Yes, I consider this when I send stories. If I have a story that I think really belongs in a particular magazine, I will send it there first even if there are other venues that pay more, etc, (I typically use it to sift between magazines on the same basic level, as when deciding between professional publications). NOTE! I roll my eyes really hard when people send stories to Shimmer and the cover letter actually says that the author thinks the story a good fit. You don’t need to say it... (Although, if you have done/do this, just stop. Or don't. Whatever. Don’t freak out about it. Nobody rejects based on the cover letter unless you’re threatening to kill their children, or worse, their cats.)

HOWEVER. I recommend only considering what you know (or think you know) about the editor’s tastes when you’re choosing between magazines.
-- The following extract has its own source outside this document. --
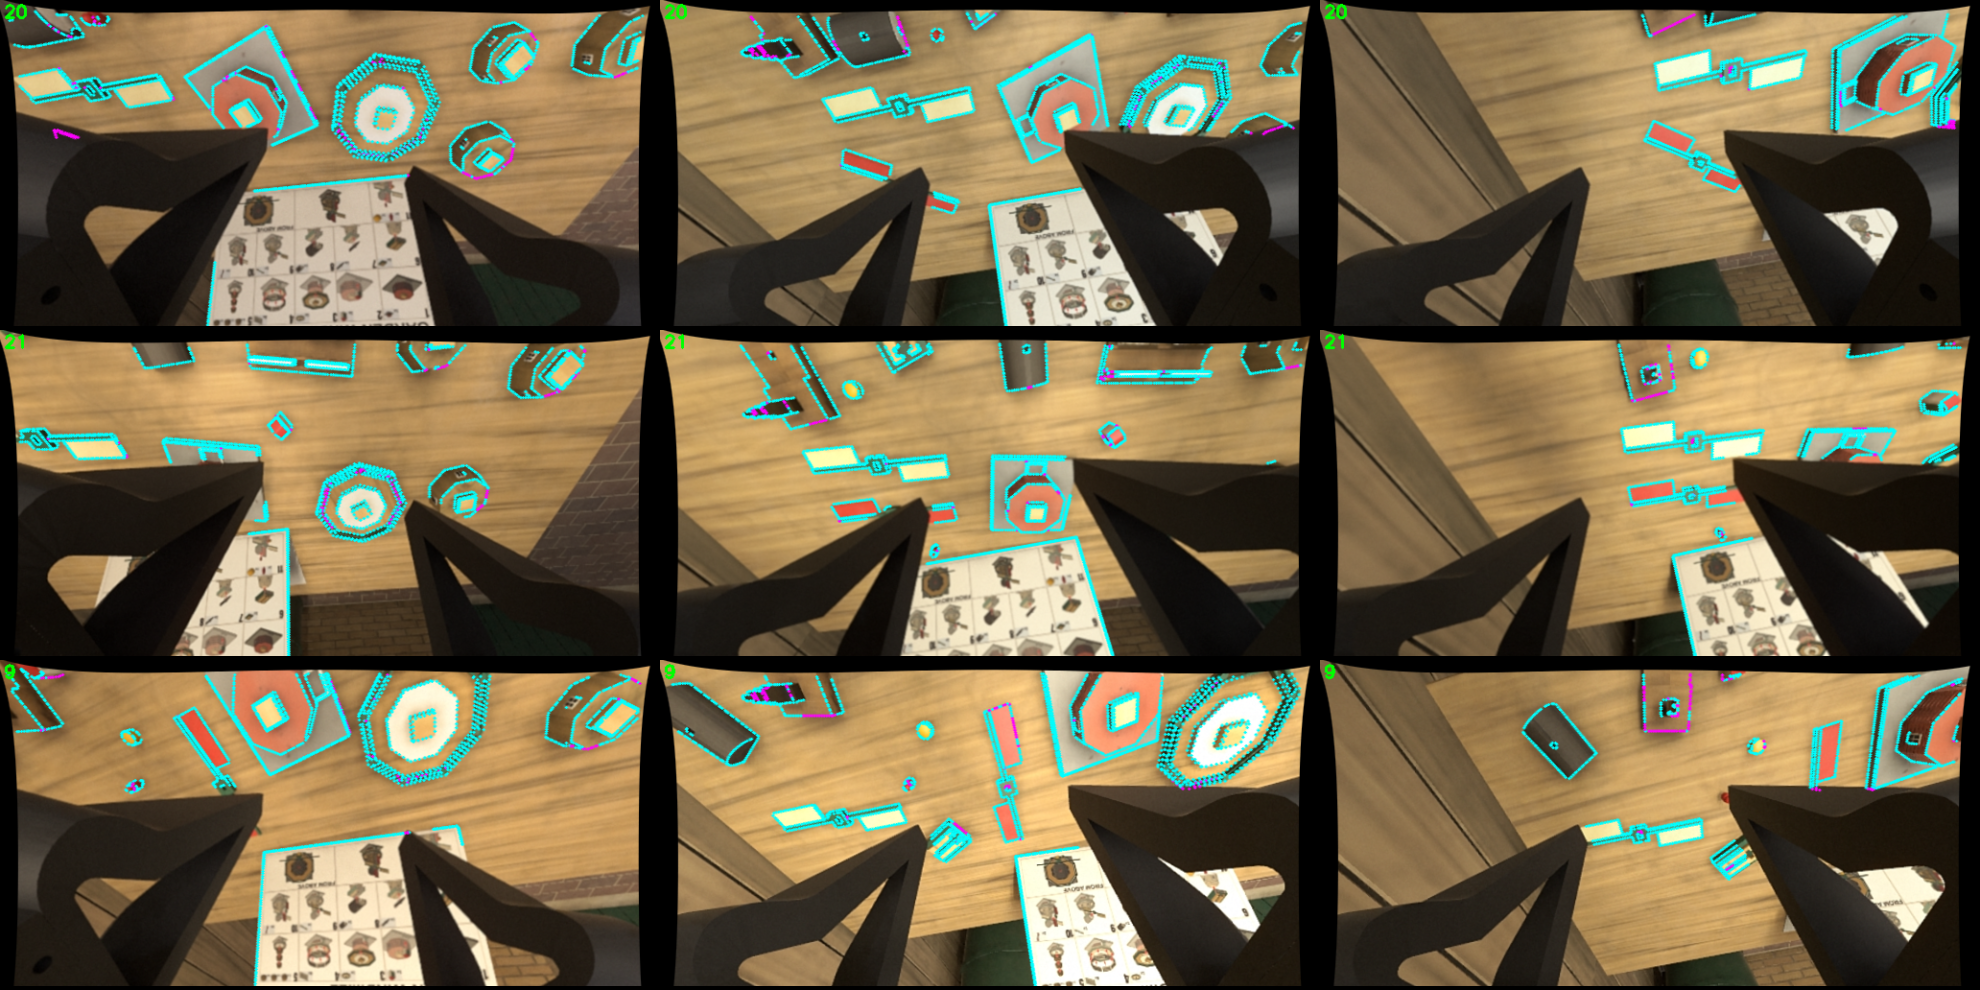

If you have a story that’s publication-worthy but didn’t sell, DO send it to the magazines that you don’t think buy stories quite like that! I was later told that the first story I ever sold was not the type of thing that magazine usually publishes, but they bought it anyway. So! While it’s a useful thing to consider, don’t let it stop you.


This is just how I do it. Other people have their own methods (and some people do find that making their own personal list to work down is effective). Just like writing, figuring out how to sell stories is a work-in-progress.

PS: Also, it's a completely useless exercise unless you can write well, so make sure you're still improving and writing awesome stories that claw their way out of you like happy little chest bursters.

Thoughts?

Comments

( 4 comments — Leave a comment )
[info]shweta_narayan wrote:
Jan. 4th, 2012 08:10 pm (UTC)
IJWTS
You're one of the few people who can get me to read a long thing when I already know the content, just to see how you're going to phrase it. Which always gets me giggling :D
[info]azahru wrote:
Jan. 5th, 2012 05:52 pm (UTC)
Re: IJWTS
Ditto.

And ditto on the outside the box markets, especially when it comes to genre definition. I find duotrope very encouraging, every time I get a rejection it gives me an opportunity to increase my submission stats.
[info]fenmere wrote:
Jan. 4th, 2012 08:51 pm (UTC)
This all makes a hell of a lot of sense to me. Matches most of what I know about marketing in other industries (you know, my job), that's for sure!
[info]skellington1 wrote:
Jan. 5th, 2012 02:09 am (UTC)
since there are slices of toast with better bibliographies than mine

Any particular pieces of toast you'd recommend?

I thought it was an interesting read, though I've only ever managed one short story and it was deservedly trashed (It did garner my first and only rejection, though! *g*). Still, your way of putting things is amusing and the information made sense.

Also, I now seriously, deeply want to fly paper airplans off the Deception Pass bridge. It's been a long time since I've been up there, and I didn't have paper to hand then.